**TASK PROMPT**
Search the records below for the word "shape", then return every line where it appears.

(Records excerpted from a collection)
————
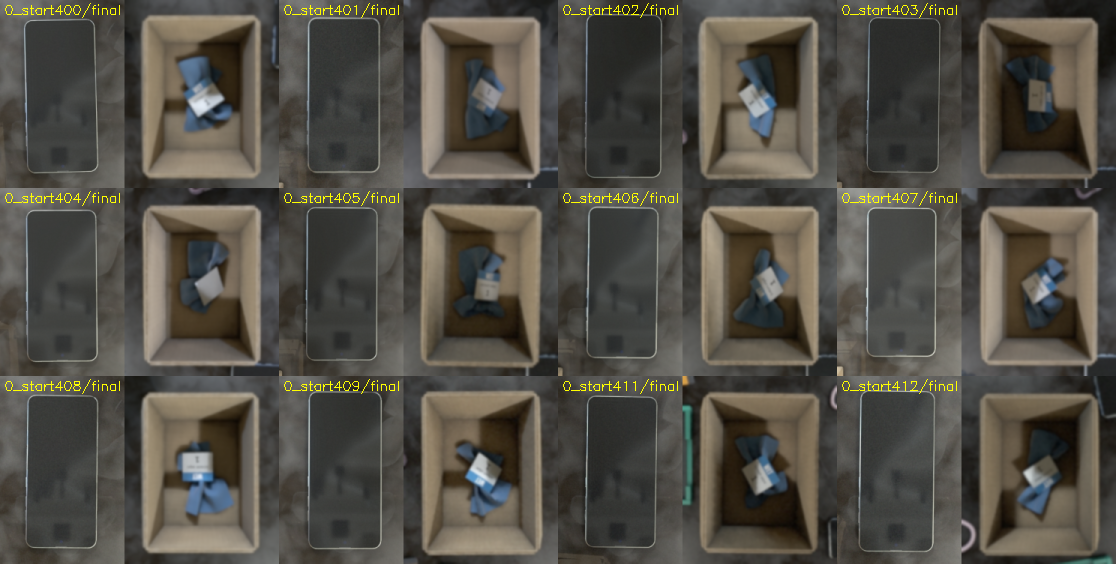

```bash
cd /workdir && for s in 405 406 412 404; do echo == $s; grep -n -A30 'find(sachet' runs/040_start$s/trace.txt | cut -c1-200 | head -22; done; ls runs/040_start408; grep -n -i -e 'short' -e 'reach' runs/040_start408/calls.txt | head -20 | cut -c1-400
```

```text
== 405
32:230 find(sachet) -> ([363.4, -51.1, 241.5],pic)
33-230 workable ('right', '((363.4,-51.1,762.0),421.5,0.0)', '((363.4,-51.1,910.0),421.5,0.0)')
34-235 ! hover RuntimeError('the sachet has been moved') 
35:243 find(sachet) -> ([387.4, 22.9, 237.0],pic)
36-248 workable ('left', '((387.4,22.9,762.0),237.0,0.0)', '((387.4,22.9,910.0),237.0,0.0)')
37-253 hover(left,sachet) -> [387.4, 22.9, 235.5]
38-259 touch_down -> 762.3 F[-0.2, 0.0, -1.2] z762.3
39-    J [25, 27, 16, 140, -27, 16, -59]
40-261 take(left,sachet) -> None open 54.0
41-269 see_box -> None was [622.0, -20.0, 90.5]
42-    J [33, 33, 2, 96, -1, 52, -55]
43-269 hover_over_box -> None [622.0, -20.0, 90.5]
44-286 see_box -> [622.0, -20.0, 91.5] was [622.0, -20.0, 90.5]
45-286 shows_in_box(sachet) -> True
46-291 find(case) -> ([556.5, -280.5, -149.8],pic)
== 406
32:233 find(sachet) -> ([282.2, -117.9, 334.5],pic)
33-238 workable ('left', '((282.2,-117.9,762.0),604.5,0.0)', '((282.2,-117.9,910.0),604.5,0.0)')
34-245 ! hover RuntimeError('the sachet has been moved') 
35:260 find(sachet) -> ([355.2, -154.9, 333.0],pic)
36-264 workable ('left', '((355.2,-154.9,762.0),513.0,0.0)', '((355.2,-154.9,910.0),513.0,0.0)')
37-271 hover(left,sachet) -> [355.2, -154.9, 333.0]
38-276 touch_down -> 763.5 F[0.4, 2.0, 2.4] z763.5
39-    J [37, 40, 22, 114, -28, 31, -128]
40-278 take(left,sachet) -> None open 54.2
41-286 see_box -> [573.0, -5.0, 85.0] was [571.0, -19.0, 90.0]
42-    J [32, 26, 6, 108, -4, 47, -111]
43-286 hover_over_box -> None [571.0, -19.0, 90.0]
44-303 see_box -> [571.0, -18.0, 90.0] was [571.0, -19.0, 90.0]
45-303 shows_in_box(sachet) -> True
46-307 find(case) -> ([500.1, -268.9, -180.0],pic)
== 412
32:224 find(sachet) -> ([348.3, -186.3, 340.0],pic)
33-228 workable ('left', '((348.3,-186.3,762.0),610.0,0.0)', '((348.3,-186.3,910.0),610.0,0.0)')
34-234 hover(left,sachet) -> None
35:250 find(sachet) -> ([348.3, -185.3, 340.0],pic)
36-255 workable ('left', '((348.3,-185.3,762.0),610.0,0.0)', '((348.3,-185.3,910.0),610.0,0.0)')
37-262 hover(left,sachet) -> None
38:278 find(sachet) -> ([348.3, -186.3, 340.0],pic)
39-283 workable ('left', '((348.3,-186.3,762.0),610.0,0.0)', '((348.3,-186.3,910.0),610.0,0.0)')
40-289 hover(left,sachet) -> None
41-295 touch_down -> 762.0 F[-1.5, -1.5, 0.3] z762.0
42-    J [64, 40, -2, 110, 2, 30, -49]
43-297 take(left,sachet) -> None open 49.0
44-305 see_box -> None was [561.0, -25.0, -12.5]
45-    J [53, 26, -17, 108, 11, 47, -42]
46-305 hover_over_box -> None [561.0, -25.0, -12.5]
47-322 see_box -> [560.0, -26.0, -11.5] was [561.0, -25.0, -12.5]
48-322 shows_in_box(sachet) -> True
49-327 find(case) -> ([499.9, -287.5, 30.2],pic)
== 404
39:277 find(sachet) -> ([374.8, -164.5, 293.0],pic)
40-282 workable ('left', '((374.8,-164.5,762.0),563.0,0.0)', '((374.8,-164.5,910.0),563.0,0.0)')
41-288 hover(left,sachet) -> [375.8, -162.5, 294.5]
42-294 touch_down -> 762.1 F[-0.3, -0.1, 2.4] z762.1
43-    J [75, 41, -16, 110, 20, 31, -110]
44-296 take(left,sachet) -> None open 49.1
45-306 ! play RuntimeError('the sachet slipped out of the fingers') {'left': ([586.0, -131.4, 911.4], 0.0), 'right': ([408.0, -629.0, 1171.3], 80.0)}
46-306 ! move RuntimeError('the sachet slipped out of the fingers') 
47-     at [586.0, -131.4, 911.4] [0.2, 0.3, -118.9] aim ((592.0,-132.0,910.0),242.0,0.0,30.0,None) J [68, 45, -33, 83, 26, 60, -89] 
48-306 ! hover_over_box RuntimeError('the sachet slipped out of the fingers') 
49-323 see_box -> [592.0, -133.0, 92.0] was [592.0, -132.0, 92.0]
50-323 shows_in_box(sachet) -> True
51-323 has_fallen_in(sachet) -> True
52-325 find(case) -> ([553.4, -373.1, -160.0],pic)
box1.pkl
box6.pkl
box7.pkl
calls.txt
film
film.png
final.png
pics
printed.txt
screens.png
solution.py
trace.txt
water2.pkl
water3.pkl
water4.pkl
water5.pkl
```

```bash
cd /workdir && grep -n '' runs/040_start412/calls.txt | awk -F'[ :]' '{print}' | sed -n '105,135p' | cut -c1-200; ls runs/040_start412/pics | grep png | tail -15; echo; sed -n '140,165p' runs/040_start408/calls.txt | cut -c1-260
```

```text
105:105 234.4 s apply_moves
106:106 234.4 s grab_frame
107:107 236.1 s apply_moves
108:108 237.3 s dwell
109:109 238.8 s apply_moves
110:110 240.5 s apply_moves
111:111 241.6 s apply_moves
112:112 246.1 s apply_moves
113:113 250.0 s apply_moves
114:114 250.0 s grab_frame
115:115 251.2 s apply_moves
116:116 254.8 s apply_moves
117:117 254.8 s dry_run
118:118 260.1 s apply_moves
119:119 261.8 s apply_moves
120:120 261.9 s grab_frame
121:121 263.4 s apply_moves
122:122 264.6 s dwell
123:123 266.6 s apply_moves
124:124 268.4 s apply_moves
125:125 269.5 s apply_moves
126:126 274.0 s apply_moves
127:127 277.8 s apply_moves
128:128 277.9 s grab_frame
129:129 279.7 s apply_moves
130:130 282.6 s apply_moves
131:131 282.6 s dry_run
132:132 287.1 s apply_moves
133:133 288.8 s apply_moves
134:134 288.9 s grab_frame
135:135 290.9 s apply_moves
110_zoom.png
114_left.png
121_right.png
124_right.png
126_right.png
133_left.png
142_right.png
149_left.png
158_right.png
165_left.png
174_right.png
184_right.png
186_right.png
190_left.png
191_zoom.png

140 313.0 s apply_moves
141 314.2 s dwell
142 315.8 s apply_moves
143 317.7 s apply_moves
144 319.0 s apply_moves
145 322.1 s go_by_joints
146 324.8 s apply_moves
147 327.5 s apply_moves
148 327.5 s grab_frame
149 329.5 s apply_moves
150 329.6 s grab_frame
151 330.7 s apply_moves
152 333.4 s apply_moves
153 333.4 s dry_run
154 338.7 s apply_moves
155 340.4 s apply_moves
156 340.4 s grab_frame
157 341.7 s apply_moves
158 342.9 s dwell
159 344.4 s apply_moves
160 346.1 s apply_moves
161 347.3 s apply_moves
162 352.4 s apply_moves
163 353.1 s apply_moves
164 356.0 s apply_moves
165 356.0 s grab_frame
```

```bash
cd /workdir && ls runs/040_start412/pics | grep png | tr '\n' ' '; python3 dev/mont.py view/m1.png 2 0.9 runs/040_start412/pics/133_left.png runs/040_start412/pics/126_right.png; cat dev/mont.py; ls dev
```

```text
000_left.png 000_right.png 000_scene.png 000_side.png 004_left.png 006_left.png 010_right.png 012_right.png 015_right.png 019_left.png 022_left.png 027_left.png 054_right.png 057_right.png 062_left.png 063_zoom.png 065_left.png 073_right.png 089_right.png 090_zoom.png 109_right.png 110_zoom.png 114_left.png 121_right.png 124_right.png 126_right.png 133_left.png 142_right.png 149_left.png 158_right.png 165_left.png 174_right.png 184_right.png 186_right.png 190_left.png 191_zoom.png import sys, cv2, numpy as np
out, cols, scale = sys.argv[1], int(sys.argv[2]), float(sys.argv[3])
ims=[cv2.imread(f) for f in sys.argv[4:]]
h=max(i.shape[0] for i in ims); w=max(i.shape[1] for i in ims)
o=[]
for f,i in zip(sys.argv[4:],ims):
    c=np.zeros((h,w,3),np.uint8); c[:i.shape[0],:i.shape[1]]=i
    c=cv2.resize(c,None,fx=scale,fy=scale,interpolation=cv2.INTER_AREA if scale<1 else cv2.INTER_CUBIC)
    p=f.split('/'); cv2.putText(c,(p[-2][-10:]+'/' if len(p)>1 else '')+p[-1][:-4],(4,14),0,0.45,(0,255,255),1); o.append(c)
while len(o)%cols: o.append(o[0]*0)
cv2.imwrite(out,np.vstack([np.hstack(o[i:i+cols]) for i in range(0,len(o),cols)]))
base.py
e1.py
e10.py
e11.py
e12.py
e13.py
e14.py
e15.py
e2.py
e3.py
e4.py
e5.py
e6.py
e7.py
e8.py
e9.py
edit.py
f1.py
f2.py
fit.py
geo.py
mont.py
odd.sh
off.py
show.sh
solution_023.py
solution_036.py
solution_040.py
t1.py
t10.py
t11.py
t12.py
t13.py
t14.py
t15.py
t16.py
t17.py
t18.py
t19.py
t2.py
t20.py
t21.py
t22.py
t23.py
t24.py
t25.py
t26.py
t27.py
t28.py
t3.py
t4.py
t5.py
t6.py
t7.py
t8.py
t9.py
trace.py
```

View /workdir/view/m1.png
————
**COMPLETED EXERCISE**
h=max(i.shape[0] for i in ims); w=max(i.shape[1] for i in ims)
    c=np.zeros((h,w,3),np.uint8); c[:i.shape[0],:i.shape[1]]=i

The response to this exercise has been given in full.